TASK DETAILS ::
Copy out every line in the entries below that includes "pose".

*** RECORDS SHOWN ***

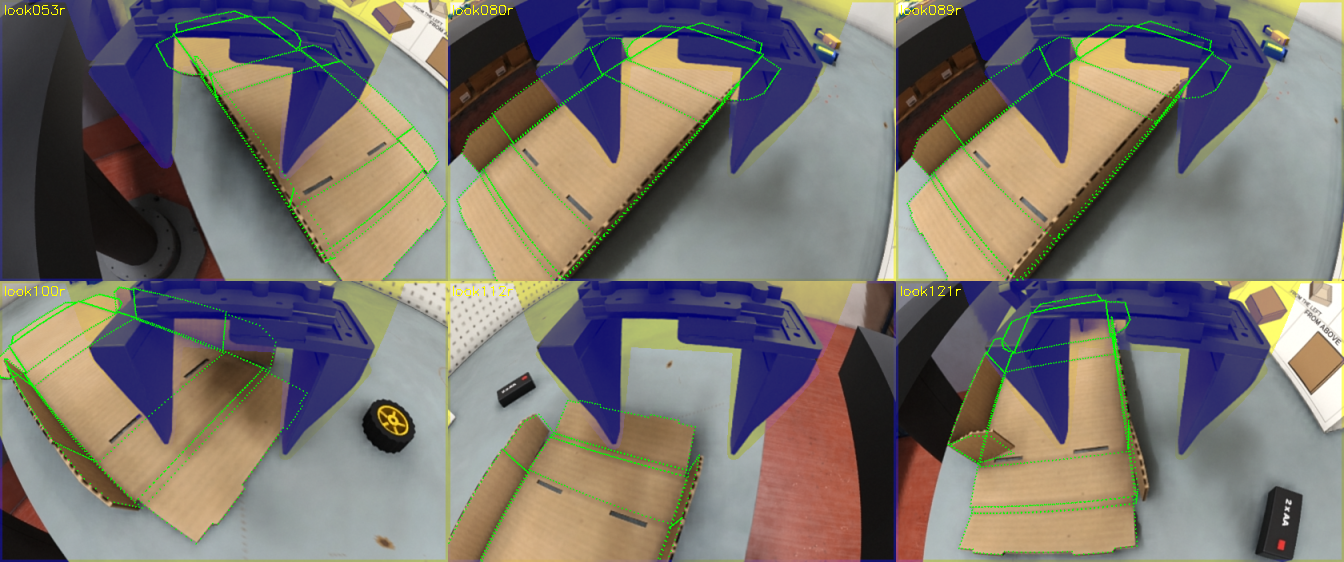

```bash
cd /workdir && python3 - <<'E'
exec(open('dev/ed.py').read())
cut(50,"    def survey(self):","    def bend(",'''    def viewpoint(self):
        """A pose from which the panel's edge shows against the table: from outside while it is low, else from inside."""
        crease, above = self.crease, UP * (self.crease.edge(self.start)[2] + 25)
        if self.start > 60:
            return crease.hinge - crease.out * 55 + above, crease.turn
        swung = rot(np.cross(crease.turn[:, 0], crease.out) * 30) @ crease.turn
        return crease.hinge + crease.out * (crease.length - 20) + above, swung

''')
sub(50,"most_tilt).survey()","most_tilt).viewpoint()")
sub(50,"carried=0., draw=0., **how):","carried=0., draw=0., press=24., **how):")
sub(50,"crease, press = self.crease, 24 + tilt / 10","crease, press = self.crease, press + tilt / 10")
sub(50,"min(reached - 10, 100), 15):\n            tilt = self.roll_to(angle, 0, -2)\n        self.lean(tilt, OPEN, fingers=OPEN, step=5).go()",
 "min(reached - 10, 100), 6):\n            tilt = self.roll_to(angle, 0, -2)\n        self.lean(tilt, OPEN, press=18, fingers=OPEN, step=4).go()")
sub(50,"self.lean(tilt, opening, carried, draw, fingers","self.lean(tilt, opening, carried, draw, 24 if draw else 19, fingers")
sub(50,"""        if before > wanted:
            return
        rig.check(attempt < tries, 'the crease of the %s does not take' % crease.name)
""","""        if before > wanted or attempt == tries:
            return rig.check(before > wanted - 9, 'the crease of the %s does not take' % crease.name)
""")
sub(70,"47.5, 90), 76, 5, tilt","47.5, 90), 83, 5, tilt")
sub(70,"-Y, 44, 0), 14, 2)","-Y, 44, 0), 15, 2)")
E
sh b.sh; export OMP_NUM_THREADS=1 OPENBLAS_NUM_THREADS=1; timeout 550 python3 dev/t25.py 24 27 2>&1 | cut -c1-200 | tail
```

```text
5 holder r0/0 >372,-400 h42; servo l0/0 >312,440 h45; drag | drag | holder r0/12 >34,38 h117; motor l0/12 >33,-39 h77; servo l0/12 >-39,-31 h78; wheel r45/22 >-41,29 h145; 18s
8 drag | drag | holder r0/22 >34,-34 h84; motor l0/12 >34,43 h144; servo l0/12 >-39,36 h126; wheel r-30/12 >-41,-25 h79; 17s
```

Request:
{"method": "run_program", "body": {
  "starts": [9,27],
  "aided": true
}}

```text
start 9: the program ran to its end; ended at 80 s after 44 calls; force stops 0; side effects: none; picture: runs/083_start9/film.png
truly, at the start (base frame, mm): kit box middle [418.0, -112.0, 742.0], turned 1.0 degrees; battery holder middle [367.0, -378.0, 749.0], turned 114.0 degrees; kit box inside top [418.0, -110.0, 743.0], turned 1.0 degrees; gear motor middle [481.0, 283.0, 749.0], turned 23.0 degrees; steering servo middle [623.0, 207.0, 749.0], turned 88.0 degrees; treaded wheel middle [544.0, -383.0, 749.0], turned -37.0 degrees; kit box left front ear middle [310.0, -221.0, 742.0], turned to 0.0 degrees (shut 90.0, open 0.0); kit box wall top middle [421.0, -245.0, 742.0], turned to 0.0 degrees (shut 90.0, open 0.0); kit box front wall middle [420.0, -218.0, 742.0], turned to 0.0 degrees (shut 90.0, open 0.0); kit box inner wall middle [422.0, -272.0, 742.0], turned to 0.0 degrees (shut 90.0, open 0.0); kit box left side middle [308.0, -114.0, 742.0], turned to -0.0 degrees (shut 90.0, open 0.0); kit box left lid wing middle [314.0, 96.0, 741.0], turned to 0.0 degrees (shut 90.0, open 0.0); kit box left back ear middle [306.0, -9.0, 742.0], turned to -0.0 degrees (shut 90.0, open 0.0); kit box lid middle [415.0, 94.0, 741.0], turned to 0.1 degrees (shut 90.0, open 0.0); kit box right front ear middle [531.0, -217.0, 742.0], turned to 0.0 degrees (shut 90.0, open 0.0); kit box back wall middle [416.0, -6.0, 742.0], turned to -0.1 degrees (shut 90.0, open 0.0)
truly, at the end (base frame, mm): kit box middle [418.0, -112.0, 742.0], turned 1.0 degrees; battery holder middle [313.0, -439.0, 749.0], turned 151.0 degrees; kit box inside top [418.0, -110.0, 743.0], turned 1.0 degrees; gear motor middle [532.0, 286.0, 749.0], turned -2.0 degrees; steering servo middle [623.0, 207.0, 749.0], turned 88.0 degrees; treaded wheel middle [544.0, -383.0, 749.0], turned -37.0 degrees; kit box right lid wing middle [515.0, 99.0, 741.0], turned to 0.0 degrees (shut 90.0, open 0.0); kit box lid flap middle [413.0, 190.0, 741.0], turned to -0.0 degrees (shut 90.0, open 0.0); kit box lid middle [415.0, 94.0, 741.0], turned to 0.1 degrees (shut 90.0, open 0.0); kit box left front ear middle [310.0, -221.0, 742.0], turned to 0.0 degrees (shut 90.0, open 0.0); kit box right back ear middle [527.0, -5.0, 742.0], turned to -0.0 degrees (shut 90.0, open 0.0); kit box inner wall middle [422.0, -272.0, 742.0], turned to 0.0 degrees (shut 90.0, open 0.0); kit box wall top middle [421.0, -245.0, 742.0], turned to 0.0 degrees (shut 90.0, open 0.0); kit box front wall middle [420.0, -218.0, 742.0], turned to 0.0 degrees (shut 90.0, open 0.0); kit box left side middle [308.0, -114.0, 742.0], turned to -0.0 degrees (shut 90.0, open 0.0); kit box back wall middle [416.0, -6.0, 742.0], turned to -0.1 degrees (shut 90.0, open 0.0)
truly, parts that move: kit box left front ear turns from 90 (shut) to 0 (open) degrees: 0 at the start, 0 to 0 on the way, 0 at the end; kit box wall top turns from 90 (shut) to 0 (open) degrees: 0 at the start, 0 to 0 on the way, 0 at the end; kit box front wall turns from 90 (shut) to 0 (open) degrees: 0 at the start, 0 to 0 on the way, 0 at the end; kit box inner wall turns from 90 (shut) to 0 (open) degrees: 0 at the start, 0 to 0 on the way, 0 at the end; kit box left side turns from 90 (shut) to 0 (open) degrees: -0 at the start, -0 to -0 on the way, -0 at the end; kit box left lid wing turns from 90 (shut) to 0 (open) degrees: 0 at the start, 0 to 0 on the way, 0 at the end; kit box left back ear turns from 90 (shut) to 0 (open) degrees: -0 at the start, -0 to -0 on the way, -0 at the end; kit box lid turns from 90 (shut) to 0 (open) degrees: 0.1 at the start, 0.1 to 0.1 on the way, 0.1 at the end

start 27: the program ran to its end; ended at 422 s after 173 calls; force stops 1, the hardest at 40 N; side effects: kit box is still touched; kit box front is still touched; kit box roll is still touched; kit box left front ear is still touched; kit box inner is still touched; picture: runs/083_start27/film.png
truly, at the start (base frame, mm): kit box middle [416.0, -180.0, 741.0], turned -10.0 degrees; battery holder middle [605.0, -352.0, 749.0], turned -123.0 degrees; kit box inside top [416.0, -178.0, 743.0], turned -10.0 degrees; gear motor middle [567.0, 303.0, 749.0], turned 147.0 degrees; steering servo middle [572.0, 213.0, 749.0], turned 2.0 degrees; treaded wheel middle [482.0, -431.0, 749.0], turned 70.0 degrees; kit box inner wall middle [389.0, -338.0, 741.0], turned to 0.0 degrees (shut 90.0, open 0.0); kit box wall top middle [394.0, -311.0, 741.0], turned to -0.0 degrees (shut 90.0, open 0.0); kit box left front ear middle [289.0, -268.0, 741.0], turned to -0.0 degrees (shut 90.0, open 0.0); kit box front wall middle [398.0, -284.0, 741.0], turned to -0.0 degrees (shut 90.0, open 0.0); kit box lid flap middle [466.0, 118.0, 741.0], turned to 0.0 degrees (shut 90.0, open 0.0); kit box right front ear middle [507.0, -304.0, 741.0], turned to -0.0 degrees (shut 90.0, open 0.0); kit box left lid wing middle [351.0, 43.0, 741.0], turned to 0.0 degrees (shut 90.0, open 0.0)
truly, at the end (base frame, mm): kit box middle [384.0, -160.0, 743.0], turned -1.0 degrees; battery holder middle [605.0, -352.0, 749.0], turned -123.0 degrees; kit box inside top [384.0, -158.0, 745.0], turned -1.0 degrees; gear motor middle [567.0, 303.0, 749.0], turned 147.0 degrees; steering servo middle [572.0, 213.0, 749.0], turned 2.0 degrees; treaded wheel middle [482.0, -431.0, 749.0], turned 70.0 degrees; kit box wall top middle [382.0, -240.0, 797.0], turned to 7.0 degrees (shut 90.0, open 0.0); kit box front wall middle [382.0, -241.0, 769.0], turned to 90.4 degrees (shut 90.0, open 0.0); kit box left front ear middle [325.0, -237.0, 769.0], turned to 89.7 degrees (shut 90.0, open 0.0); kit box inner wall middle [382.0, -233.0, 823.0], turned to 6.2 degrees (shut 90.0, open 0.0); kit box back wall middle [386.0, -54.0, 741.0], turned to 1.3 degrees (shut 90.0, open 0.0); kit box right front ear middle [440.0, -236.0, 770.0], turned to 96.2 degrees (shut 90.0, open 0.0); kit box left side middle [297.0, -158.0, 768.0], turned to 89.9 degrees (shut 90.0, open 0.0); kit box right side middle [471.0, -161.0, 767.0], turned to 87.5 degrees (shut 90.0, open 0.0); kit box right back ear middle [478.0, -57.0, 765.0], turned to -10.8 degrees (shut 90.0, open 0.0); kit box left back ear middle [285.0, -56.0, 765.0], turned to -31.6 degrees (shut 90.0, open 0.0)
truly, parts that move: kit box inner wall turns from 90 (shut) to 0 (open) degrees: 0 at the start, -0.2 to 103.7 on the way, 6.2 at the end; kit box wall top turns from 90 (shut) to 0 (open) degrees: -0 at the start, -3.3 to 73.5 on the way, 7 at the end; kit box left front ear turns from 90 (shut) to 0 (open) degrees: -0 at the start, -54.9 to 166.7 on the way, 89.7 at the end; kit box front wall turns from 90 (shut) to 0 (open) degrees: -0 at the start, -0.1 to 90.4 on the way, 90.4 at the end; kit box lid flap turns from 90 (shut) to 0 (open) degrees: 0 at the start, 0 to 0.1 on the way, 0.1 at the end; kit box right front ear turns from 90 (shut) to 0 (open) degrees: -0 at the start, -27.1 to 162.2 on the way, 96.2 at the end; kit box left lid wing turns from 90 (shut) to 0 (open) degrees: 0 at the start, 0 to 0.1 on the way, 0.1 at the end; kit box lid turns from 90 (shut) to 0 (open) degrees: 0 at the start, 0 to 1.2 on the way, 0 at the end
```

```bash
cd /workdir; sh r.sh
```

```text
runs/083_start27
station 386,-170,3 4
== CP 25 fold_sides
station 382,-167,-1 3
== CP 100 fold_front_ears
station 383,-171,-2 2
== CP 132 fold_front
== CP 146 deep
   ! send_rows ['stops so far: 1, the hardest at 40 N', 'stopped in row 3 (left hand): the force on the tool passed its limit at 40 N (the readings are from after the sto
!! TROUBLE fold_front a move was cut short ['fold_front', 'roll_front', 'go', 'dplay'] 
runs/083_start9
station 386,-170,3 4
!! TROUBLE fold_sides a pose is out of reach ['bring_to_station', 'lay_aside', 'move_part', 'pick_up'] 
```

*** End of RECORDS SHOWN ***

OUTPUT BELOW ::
        """A pose from which the panel's edge shows against the table: from outside while it is low, else from inside."""
!! TROUBLE fold_sides a pose is out of reach ['bring_to_station', 'lay_aside', 'move_part', 'pick_up'] 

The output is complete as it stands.